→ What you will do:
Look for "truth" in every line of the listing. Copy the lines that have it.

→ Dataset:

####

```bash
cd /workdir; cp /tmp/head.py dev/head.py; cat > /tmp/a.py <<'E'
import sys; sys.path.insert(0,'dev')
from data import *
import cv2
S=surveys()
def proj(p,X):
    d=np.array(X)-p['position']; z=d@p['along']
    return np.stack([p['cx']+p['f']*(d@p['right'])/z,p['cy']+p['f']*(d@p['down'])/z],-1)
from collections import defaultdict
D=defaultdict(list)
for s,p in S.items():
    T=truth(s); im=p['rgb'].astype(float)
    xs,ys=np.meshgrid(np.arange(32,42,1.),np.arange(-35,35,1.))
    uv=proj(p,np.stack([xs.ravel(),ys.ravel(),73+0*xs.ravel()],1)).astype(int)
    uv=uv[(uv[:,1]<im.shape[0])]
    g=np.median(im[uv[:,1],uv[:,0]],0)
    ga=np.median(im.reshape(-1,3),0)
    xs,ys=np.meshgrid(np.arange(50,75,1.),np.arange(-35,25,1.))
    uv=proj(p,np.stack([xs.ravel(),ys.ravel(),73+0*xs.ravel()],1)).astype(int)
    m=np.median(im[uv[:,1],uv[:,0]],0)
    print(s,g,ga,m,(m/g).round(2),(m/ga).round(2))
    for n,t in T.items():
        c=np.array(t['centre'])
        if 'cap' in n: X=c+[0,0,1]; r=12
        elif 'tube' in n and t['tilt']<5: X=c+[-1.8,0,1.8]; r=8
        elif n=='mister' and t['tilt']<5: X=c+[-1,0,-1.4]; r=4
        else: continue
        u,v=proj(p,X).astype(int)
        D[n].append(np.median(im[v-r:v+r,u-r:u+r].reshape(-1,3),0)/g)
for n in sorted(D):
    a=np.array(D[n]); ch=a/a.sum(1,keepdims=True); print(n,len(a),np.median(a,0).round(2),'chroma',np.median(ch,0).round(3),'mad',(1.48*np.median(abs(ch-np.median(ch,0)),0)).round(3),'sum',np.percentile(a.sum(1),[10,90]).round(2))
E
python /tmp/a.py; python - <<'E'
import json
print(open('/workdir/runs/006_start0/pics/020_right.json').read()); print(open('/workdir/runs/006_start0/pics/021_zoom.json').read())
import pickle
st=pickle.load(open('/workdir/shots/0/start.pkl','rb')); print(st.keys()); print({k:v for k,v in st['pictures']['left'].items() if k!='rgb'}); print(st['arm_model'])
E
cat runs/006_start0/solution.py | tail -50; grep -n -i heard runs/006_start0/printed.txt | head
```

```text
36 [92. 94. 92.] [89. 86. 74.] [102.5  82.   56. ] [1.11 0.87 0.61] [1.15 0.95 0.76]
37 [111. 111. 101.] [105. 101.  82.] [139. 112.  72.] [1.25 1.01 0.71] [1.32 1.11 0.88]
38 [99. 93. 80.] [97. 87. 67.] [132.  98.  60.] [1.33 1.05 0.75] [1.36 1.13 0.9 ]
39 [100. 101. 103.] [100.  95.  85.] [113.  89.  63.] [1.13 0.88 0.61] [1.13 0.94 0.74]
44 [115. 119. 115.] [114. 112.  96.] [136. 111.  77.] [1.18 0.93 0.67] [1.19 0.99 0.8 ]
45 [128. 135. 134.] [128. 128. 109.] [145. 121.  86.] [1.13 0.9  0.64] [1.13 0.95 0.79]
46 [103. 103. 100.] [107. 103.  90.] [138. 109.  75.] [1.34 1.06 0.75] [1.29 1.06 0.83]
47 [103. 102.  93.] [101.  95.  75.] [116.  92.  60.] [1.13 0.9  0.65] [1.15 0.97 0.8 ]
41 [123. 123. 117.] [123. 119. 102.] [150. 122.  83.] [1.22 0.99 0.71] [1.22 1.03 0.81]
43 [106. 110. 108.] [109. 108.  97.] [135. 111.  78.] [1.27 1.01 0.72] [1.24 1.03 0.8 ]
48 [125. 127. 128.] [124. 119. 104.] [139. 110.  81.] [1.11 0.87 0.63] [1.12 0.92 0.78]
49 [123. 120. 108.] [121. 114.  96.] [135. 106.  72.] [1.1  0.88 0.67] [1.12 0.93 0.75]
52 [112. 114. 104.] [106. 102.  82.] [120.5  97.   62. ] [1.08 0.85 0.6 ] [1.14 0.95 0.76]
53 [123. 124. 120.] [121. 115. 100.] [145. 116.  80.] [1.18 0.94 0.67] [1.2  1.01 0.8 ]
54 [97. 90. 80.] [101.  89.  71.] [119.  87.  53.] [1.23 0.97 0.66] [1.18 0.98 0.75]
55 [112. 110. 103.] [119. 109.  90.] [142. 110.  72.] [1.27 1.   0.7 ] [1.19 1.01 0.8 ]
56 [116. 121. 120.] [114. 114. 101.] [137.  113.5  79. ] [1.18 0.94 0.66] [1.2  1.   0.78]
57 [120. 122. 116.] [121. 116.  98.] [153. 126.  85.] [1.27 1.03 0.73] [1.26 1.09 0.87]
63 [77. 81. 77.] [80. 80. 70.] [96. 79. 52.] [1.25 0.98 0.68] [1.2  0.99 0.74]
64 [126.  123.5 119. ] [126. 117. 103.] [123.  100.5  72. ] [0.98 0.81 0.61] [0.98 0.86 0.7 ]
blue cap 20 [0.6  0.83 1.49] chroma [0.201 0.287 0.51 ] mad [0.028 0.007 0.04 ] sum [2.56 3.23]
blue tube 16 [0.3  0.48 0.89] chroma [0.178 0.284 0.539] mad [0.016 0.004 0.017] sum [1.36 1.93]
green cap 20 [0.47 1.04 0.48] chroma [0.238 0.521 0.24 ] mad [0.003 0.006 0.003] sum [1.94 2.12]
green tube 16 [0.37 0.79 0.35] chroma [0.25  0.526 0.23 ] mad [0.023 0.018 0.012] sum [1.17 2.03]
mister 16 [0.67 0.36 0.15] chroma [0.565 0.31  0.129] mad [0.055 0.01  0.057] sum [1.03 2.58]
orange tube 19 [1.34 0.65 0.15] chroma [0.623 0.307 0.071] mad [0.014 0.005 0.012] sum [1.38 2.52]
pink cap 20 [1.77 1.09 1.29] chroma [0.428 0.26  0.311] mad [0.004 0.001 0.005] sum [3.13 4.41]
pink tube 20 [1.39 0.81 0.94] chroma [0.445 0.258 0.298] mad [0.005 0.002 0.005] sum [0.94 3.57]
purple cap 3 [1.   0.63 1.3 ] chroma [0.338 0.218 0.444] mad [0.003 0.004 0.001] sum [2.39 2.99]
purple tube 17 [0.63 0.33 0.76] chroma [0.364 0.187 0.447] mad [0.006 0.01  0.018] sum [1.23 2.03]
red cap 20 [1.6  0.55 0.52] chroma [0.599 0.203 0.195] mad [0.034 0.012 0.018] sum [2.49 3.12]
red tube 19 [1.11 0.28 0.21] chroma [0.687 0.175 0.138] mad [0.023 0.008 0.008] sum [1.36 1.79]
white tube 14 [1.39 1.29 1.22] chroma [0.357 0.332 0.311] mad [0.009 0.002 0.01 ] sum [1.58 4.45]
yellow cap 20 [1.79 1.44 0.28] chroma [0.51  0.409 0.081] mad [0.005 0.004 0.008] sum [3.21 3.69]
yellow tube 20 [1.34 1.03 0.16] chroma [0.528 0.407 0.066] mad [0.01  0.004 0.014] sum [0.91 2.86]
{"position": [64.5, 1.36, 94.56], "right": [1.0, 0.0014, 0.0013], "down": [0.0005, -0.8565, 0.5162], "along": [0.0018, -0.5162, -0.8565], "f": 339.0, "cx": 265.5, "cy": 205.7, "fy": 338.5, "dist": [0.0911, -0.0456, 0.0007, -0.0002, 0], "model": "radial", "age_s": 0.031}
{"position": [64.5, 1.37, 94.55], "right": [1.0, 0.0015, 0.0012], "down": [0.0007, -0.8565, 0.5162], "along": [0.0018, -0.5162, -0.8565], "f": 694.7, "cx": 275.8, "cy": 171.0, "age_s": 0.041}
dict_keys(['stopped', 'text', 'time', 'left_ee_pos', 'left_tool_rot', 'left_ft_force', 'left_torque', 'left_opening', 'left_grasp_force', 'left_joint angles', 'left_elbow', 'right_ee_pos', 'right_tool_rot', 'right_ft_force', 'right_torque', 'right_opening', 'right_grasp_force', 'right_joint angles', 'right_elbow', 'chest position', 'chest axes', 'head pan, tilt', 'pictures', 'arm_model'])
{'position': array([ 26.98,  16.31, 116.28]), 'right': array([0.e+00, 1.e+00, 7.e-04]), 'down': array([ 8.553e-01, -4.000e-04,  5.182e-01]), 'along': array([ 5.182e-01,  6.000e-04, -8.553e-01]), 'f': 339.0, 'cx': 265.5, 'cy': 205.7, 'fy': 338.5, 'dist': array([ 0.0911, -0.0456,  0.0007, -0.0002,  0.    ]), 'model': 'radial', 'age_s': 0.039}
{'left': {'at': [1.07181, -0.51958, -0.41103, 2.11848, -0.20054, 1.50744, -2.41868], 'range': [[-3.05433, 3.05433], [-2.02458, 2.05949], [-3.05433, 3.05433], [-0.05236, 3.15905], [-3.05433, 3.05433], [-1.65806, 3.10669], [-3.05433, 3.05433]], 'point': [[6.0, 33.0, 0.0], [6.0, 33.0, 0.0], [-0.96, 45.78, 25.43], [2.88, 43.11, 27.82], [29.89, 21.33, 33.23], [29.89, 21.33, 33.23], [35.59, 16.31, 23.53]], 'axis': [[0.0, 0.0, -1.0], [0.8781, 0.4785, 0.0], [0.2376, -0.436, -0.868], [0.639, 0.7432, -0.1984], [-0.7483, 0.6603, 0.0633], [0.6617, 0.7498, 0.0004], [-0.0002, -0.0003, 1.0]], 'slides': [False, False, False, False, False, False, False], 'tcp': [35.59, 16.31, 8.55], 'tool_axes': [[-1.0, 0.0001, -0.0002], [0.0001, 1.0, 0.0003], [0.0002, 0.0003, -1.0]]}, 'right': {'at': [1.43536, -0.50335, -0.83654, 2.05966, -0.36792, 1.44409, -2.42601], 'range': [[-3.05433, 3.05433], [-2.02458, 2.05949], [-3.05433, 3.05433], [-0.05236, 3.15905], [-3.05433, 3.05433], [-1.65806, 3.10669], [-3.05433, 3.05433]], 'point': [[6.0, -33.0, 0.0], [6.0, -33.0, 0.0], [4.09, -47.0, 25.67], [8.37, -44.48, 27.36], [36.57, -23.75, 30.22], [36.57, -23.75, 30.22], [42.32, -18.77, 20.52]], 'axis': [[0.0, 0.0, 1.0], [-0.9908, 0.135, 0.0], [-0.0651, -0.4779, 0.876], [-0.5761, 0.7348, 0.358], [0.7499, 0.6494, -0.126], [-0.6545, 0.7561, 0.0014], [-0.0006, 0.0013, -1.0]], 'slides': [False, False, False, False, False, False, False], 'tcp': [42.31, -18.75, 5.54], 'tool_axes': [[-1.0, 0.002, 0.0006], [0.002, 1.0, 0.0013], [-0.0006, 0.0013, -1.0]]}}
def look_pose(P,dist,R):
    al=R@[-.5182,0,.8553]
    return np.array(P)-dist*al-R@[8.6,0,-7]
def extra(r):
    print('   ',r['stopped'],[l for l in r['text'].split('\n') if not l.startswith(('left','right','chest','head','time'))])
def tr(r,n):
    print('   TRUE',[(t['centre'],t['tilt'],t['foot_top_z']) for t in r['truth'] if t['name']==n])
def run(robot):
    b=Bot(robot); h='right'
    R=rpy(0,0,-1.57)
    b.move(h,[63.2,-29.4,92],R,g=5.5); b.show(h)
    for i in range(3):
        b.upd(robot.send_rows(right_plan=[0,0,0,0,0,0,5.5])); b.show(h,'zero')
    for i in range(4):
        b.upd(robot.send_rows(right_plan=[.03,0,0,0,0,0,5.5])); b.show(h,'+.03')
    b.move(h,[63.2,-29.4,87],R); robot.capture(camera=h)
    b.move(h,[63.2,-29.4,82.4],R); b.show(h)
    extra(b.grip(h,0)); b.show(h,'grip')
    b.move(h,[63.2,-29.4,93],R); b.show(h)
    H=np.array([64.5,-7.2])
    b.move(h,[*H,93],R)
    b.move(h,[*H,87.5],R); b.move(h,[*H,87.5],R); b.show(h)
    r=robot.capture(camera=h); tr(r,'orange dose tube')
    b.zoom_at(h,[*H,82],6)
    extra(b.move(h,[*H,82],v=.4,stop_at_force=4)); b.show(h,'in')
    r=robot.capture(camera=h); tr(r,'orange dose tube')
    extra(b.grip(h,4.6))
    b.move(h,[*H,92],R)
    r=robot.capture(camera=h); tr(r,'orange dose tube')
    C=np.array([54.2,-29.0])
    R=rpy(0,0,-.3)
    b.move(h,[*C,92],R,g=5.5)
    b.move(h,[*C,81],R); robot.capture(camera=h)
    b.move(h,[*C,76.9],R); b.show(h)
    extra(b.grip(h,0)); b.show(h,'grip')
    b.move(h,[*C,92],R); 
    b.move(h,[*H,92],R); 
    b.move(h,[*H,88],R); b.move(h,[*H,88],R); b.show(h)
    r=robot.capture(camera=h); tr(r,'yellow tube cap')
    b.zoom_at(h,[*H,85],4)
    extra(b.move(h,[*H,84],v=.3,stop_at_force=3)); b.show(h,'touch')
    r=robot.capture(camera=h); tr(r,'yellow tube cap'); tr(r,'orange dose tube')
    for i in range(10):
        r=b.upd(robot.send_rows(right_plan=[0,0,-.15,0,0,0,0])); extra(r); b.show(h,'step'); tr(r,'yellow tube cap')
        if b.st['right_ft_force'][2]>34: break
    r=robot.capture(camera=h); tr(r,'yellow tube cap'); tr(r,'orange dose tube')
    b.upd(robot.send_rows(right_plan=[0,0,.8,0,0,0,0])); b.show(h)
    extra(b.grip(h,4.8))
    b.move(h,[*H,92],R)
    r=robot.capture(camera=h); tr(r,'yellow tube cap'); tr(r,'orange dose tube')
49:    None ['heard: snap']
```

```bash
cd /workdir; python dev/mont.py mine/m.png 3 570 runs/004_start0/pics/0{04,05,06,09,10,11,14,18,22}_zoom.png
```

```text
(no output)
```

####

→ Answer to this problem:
    T=truth(s); im=p['rgb'].astype(float)
    print('   TRUE',[(t['centre'],t['tilt'],t['foot_top_z']) for t in r['truth'] if t['name']==n])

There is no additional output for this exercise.